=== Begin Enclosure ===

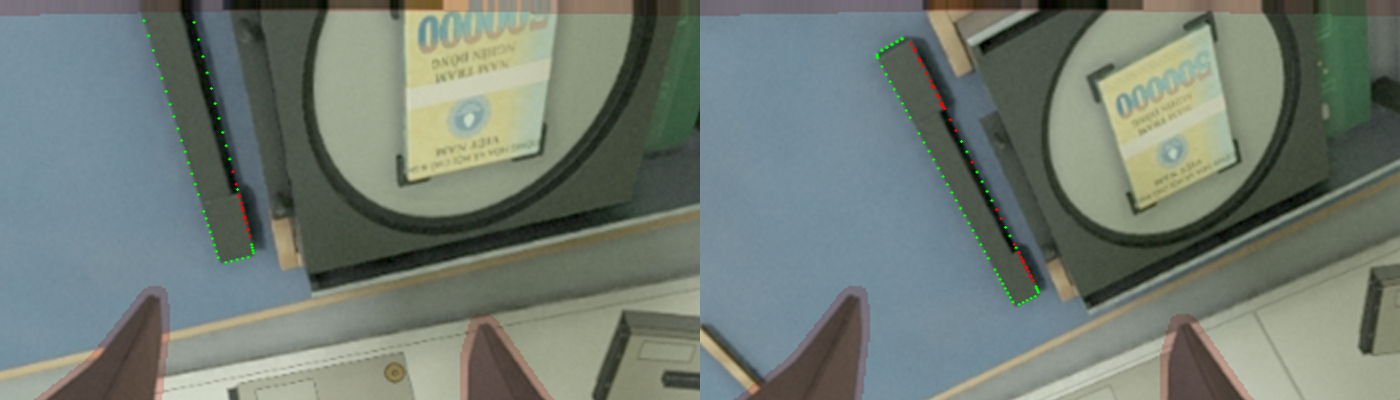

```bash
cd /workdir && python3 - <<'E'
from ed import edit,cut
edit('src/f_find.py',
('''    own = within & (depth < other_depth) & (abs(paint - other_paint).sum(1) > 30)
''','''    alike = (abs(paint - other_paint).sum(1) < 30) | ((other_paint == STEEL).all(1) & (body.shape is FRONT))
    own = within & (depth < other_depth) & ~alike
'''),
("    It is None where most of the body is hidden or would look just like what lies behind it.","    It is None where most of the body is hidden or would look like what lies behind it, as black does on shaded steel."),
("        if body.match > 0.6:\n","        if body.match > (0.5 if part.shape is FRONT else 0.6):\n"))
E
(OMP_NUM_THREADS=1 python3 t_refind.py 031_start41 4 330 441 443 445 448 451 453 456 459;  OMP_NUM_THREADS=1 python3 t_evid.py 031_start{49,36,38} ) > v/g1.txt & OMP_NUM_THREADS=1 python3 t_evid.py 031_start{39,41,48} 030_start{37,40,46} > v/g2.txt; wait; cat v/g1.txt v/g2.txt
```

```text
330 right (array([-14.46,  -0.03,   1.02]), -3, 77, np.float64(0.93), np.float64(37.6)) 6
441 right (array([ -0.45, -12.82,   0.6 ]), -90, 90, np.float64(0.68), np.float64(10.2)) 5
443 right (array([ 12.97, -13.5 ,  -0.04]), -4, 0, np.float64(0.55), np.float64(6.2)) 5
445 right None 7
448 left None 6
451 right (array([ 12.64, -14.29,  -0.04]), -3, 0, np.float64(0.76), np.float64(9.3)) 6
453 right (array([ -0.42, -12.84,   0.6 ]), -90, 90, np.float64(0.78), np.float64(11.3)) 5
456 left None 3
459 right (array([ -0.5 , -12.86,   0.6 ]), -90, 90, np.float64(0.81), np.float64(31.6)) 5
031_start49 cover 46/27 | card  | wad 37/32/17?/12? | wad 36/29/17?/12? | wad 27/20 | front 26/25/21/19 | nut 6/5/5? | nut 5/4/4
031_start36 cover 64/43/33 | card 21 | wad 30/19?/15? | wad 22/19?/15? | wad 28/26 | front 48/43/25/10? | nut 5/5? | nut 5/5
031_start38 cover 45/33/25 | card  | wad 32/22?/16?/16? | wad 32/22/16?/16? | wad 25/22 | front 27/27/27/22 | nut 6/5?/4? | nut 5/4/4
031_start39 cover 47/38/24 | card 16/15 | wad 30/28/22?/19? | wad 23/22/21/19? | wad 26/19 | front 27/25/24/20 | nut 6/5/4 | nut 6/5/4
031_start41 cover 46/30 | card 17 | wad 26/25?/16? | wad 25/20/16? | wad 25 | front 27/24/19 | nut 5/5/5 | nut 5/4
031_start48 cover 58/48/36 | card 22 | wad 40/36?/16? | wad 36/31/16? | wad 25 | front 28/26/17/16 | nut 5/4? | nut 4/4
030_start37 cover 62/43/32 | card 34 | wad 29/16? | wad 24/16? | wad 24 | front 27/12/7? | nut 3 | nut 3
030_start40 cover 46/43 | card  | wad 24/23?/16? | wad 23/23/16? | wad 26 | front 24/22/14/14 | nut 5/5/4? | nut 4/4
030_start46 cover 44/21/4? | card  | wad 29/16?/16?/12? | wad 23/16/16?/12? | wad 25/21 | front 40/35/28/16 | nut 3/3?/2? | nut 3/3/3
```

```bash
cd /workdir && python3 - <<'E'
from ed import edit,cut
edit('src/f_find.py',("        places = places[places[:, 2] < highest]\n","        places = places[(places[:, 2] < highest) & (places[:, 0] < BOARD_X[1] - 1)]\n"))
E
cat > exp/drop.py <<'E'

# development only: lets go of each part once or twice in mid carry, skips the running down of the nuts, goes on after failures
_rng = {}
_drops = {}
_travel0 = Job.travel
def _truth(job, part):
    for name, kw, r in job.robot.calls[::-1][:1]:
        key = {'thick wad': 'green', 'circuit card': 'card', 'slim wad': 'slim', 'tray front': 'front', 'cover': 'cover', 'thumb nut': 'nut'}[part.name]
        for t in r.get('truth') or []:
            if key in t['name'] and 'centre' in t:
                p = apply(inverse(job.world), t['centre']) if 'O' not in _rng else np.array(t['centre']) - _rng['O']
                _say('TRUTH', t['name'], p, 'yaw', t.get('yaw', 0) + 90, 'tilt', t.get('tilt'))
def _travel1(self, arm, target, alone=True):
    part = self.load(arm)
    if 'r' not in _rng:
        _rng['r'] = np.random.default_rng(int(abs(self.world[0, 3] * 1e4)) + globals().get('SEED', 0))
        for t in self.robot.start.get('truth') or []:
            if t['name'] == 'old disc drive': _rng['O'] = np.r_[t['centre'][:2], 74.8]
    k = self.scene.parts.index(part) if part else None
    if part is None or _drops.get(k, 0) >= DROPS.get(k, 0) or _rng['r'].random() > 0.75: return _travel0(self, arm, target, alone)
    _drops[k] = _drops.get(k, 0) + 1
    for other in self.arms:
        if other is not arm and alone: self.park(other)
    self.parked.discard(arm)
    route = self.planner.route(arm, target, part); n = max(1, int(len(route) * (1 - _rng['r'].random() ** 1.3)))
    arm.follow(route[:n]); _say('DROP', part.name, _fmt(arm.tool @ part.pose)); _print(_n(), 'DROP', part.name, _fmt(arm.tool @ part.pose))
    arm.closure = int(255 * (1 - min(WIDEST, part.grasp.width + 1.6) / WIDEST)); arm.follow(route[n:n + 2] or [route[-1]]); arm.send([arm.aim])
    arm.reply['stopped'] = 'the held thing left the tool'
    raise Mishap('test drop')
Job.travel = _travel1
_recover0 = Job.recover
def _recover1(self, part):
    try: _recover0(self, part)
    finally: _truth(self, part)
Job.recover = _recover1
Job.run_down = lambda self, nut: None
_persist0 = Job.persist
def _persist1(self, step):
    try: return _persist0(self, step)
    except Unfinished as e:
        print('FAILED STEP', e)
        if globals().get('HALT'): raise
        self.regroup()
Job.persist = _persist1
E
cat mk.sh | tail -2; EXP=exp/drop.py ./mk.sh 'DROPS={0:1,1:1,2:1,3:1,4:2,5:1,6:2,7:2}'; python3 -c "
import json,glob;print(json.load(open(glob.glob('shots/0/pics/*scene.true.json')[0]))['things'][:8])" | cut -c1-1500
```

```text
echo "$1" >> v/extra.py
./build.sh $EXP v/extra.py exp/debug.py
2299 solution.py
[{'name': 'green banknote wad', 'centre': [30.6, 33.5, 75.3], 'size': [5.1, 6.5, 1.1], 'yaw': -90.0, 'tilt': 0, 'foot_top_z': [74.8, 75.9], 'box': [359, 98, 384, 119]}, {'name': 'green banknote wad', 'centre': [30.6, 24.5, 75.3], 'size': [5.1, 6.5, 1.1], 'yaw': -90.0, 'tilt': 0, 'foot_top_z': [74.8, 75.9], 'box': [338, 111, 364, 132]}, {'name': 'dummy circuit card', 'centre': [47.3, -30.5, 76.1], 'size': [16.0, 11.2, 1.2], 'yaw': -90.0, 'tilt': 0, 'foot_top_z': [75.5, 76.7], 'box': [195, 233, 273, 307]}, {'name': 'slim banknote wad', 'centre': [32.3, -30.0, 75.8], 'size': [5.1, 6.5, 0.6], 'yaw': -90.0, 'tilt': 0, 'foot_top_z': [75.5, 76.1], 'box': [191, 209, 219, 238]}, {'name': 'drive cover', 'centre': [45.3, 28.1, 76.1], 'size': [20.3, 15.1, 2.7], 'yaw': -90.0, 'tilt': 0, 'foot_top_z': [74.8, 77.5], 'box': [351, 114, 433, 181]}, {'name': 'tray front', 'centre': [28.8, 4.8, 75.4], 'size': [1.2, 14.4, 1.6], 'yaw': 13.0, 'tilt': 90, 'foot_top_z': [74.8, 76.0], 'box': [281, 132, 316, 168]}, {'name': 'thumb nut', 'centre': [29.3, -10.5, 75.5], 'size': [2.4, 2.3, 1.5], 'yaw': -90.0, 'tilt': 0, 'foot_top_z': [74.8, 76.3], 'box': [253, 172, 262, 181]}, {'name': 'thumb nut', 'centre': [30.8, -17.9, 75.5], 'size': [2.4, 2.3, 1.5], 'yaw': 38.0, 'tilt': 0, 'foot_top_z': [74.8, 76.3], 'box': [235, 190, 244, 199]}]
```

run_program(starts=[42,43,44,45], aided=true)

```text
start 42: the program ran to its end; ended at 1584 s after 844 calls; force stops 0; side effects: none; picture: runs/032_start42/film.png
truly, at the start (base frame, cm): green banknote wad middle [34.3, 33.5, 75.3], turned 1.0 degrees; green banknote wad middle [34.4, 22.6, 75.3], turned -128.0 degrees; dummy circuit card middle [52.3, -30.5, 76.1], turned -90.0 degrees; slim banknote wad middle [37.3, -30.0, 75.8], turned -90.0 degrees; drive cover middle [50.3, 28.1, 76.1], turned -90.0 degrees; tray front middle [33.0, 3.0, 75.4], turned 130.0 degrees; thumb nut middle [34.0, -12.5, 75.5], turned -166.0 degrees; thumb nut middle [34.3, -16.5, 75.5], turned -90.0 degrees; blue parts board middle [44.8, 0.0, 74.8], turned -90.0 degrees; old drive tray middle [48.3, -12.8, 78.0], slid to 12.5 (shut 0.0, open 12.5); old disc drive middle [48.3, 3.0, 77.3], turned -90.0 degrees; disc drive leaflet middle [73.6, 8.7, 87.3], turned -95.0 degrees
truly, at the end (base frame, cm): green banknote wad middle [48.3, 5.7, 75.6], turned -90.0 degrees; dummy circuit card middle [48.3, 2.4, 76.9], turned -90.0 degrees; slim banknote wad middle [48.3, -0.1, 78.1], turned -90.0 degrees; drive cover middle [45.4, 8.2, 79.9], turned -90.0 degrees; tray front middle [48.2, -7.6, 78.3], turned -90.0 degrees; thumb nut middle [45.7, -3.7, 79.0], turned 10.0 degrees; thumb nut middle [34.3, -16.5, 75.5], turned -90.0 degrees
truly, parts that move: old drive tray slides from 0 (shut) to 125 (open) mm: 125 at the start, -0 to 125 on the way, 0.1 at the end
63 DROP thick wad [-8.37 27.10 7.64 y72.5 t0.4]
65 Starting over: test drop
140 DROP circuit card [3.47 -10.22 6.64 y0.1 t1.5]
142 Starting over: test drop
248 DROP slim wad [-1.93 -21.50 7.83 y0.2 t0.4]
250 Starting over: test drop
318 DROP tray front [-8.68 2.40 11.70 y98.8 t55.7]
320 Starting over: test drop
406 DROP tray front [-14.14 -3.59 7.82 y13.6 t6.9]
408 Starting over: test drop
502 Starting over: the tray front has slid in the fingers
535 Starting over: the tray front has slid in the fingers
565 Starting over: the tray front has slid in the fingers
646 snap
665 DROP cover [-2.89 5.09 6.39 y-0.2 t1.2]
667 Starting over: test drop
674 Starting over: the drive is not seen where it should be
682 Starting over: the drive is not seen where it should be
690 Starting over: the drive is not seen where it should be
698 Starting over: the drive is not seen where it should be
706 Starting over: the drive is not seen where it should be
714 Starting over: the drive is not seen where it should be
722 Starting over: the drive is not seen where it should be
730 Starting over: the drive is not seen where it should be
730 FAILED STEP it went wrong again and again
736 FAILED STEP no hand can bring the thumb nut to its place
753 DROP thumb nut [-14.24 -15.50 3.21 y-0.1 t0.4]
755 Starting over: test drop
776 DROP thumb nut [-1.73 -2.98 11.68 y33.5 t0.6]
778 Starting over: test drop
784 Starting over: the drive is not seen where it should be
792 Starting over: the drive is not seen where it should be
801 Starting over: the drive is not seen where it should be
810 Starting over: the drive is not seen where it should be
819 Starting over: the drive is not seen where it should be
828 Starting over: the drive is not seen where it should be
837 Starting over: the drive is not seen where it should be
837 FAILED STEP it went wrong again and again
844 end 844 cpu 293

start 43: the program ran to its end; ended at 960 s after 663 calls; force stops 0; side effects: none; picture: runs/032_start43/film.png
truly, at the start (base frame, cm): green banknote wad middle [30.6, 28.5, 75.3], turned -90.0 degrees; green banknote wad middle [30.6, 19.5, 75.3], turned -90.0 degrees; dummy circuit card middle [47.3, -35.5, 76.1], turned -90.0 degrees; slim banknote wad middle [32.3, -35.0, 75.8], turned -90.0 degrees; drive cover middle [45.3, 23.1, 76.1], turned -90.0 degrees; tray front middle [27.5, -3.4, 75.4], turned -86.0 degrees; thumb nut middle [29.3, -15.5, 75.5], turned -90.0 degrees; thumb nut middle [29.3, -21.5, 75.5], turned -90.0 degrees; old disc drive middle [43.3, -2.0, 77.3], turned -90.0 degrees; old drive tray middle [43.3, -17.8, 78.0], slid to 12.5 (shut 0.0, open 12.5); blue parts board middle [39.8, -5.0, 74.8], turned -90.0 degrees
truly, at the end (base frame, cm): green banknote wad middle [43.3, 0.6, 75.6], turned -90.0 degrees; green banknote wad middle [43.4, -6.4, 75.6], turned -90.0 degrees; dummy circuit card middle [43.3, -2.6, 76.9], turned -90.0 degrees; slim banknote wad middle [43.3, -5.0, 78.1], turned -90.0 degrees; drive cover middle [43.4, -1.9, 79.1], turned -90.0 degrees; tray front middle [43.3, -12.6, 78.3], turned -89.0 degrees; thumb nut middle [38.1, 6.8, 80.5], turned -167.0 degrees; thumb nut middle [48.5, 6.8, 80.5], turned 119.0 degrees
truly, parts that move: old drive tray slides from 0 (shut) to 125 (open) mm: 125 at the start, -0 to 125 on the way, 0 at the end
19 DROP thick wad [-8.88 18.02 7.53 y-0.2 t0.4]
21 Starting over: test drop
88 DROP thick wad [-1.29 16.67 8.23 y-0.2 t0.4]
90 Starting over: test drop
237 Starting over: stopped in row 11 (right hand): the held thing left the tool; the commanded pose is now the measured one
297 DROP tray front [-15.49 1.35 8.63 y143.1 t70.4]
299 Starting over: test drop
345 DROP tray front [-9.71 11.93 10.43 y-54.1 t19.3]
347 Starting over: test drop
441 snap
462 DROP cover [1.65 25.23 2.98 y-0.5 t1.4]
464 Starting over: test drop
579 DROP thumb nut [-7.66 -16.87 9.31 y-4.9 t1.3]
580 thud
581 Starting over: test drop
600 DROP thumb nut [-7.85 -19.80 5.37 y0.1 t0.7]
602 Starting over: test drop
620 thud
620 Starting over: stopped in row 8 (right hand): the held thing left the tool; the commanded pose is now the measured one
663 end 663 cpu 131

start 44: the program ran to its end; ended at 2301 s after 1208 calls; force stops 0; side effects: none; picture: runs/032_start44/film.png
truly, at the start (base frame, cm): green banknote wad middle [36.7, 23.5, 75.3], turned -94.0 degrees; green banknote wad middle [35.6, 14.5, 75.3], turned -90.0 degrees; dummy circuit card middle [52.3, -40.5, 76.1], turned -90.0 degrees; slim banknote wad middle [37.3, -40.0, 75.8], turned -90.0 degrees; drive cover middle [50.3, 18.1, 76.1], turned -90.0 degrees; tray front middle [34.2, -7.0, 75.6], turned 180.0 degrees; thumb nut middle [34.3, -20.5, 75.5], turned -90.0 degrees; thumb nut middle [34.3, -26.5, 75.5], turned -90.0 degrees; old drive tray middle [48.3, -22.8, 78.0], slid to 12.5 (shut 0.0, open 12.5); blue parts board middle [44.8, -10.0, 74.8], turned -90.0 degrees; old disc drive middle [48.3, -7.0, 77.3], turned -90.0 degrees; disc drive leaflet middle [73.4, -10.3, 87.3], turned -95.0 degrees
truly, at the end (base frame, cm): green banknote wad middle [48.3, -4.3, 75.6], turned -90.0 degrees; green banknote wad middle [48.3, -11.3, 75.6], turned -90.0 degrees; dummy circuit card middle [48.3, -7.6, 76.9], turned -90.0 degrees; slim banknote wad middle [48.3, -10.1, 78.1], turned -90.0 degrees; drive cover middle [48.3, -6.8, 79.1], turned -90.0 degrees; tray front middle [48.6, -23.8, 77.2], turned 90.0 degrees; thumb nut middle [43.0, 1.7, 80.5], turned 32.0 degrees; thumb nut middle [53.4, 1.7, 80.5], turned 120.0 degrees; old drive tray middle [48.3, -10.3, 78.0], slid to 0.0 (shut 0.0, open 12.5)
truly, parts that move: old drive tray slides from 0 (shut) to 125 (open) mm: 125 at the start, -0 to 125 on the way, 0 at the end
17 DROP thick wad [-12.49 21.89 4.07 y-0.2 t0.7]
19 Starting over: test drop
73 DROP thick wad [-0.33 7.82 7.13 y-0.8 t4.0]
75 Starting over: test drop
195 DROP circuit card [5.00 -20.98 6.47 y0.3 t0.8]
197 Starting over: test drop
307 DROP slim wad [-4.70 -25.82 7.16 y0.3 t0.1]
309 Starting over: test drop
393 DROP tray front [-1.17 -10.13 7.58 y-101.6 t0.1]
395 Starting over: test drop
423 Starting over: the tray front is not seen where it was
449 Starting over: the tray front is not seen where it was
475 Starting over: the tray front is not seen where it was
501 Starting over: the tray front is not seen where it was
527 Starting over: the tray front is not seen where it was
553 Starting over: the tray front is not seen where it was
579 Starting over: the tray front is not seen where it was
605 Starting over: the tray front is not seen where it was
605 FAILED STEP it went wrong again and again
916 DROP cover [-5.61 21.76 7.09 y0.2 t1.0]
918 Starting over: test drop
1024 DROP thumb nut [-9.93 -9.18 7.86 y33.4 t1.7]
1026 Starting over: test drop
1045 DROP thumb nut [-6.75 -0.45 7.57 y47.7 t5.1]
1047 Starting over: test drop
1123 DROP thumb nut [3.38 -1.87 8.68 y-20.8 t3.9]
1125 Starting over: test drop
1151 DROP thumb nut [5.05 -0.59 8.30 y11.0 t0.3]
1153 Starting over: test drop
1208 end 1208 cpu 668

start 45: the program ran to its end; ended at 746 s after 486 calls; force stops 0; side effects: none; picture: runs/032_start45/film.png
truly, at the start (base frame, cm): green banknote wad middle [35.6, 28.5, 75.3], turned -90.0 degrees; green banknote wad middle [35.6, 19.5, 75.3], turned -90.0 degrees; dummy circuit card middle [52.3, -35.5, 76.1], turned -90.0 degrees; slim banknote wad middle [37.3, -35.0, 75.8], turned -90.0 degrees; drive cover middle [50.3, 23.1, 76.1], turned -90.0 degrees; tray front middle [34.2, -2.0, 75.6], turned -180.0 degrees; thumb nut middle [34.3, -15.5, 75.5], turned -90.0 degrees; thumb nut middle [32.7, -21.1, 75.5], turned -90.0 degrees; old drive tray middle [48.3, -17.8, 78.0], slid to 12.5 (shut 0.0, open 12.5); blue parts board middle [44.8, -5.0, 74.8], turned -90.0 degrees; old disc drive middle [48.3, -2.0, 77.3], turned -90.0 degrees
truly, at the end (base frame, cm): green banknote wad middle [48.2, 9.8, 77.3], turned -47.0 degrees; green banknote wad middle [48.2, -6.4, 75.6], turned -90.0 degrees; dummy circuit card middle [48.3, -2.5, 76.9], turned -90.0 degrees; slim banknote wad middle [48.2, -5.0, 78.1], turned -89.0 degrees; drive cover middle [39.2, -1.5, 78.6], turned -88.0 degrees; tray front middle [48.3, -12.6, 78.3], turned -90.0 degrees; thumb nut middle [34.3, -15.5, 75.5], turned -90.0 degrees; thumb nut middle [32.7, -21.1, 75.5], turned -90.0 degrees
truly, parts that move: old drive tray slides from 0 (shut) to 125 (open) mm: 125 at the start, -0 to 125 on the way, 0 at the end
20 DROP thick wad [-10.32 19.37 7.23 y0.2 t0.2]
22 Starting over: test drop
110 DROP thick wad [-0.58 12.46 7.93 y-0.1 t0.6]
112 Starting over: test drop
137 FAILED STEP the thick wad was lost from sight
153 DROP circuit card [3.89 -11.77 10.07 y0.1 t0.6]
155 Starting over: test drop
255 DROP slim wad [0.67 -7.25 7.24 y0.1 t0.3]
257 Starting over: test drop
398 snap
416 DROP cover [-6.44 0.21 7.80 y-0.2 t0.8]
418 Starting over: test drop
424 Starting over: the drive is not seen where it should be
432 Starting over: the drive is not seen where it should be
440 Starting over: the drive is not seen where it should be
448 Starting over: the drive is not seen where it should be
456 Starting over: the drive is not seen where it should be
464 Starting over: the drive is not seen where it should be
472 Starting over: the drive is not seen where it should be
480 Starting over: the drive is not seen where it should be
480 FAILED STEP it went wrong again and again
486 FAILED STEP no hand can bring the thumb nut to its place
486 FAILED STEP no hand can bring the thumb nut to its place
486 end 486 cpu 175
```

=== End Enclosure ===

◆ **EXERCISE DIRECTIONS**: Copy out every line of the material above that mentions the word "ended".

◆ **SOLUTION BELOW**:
start 42: the program ran to its end; ended at 1584 s after 844 calls; force stops 0; side effects: none; picture: runs/032_start42/film.png
start 43: the program ran to its end; ended at 960 s after 663 calls; force stops 0; side effects: none; picture: runs/032_start43/film.png
start 44: the program ran to its end; ended at 2301 s after 1208 calls; force stops 0; side effects: none; picture: runs/032_start44/film.png
start 45: the program ran to its end; ended at 746 s after 486 calls; force stops 0; side effects: none; picture: runs/032_start45/film.png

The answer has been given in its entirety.